Comment transformer l’essai? C’est exactement ma réflexion aujourd’hui. Et j’aime bien cette expression car j’aime bien le rugby. On réfléchit à un essaimage avec des CEC territoriales. À Lyon, on a des contacts avec les instances politiques et on a beaucoup de demandes des chefs d’entreprise. Christophe Martin et Alexandra Mathiolon pourraient être des relais pour ces projets en Auvergne-Rhône-Alpes. On a aussi des relais à Grenoble, Annecy… Et des contacts avancés en Bourgogne, dans le Sud, en Nouvelle Aquitaine…
Et à titre personnel, après une telle aventure, vous vous sentez de revenir chez Michelin?
Vous avez complètement raison!
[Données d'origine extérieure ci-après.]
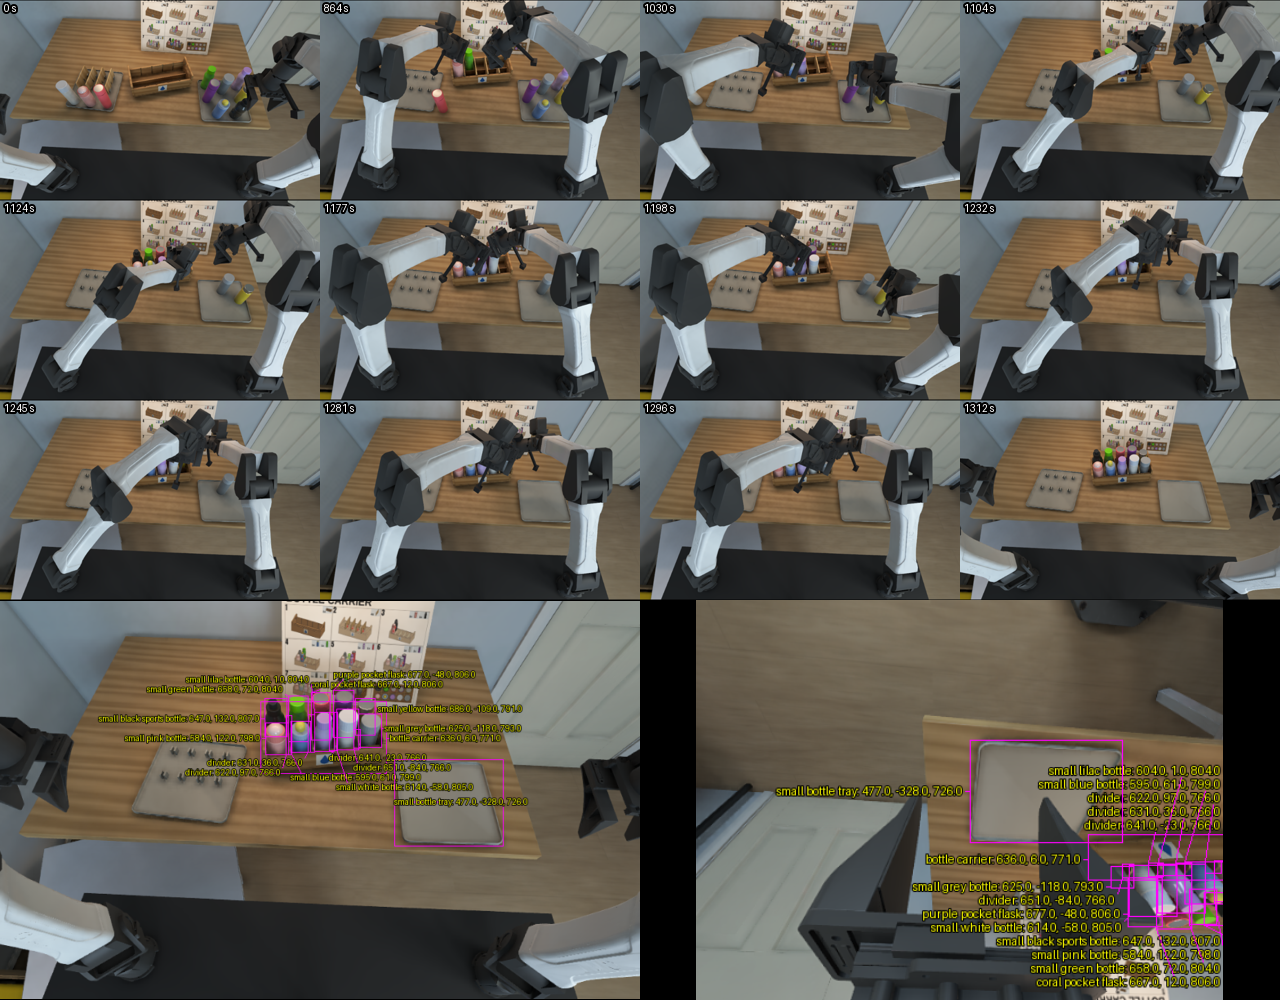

Je me pose aussi la question personnellement. Et je ne suis pas le seul parmi les organisateurs de la CEC. L’enjeu, c’est déjà de bien terminer ce premier parcours. Mais l’envie évidemment, c’est que cette première phase qui a été une impulsion, ne reste pas un coup d’épée dans l’eau. Il faut la faire grandir en s’associant avec des mouvements existants et monter une structure qui permettrait de proposer un “parcours CEC” . Toujours dans l’idée d’impliquer un maximum de chefs d’entreprise dans la transition. Pour que la CEC soit un catalyseur.